Google
 
Web Village Walks

Thursday, January 05, 2006

Tine's Ramblings on Rameses I

As Tine and Rubob set out on their walk Thursday, the world continued to be in disarray, as it had been the day before. A tree had lost a limb, and Tine speculated that it had probably "thrown it out," as it were, when pitching snow bombs at passersby two days ago. "One of the hazards of the sport," she thought, "though it isn't very sporting to throw snow bombs." Tine had nearly been bonked on the head by a snow bomb in a previous walk, as you may recall.



Rubob appeared to have lost interest in the subject of snow bombs. He was lagging behind, looking a bit downcast on what has already been described as a gray and dreary day. So Tine, hoping to perk him up with a bit of historical fodder, as it were, introduced the topic of mummies. Tine told Rubob the story of "The Mummy Who Would Be King," about a mummy at the Niagara Falls Museum that had lain neglected for nearly 150 years, until a student of Egyptology had happened upon it, been taken by its noble bearing, and reached the conclusion that it was a pharoah -- in fact, Ramses I. Rubob is fond of history, and Tine -- and Rameses I -- had piqued his interest.

A British scholar got in on the investigation, as British scholars often do, and after some initial skepticism, he told his colleagues about it. They weren't prepared to think that a royal mummy would want to spend an eternity in Niagara Falls, and thought he might have been overindulging in gin (as British scholars often do). But after all sorts of scientific investigations, including those by an American orthodontist who was permitted to take X-rays of the pharoahs' skulls at the Egyptian Museum in Cairo decades ago (it's never too late to straighten one's teeth), it was determined that the mummy was, indeed, none other than Rameses I. The orthodontist had developed a program on his computer to trace the lineage of royal mummies based on their skulls. "He was a phrenologist in the digital age," Tine thought, wondering whether any of this was penetrating Rubob's skull.

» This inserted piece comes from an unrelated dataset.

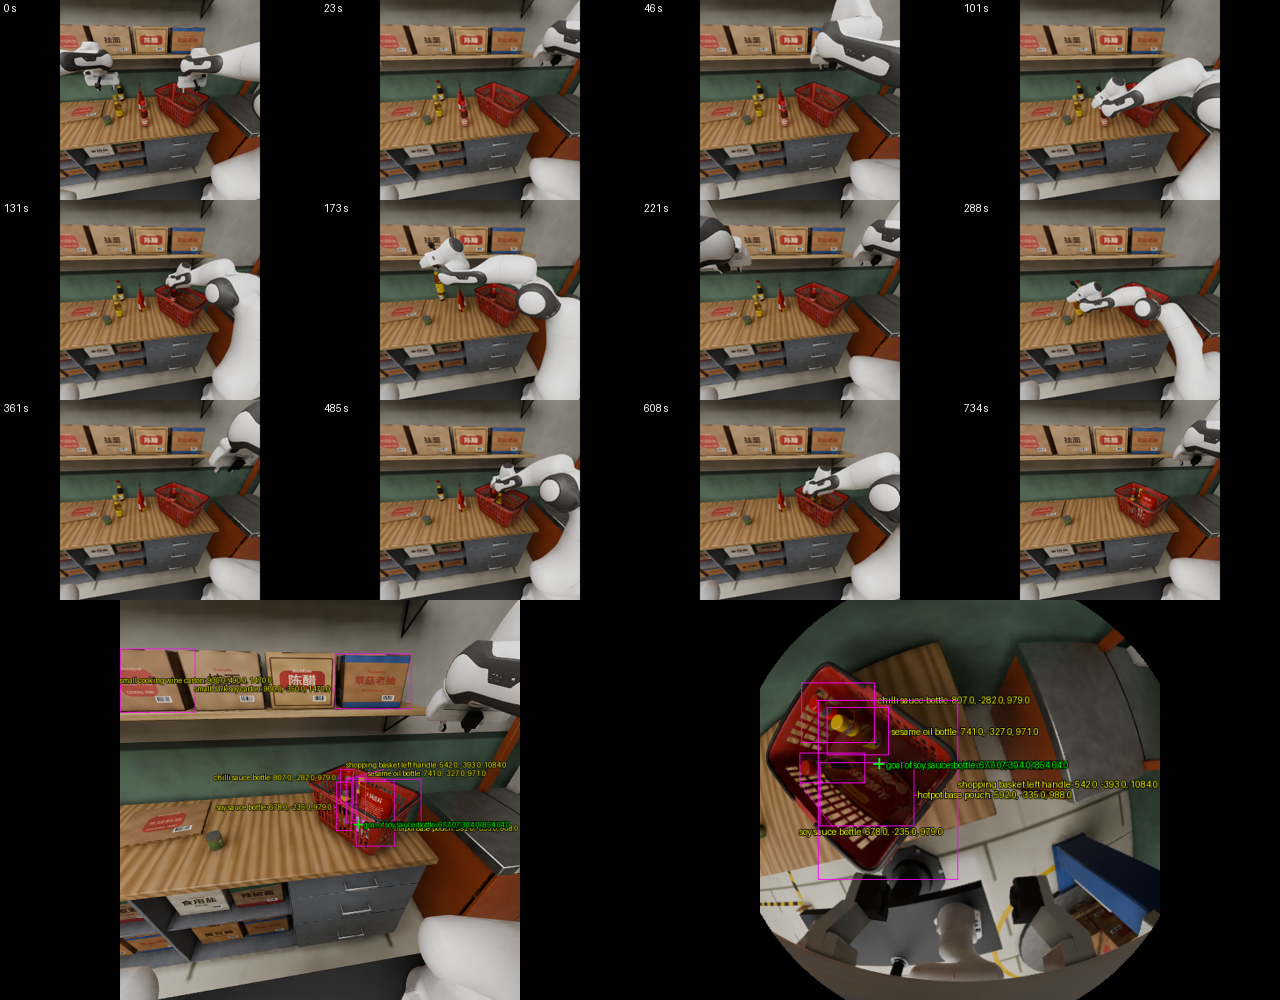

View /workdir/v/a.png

The key bit of evidence was an old article that the scholars had discovered -- some "ephemera," as Rubob would call it. The article fleshed out the details, so to speak, of how the mummy had been snatched from a grave by tomb robbers in the mid-1800s and sold to a Canadian for seven pounds sterling. He'd brought it home and sold it to the owner of the museum. Rameses I then spent a good many years with other eternal curiosities such as a two-headed calf, a five-legged pig and the barrels of daredevils who'd gone over the falls.

Rubob apparently was listening to Tine's ramblings on Rameses, surprisingly enough, because when she asked him whether they might find a mummy in their own village, and if so, where, Rubob pointed to a museum they'd just past and said, "Maybe in the museum basement, Tine."



"There was a story not long ago in the newspaper about all the decaying, corrupted mummies in the basement of the Egyptian Museum in Cairo, Tine," Rubob said.

"We might find an English mummy in the Day-Lewis Museum," Tine said, "but not an Egyptian mummy. English mummies might not be as corruptible. " (The Day-Lewis Museum is devoted largely to the letters and work of an Englishman, Horace Walpole, as Tine and Rubob had discovered several years ago during an open house that featured free cookies and fruit punch.)

In fact, I have an English mummy," Tine continued," and she doesn't strike me as all that corruptible."

Rubob muttered something (entirely in jest, understand) about the preservative properties of alcohol.

The topic of mummies soon exhausted itself with the appearance of the house with the pendants. Rubob stopped to take note of something he'd never taken note of before. "What makes the the house with the pendants look nicer, Tine -- and not the pendants, and not the settled frame?"

"I don't know, Rubob -- what?"

"The fact that the trim is painted white," Rubob said, very satisfied with himself over this observation.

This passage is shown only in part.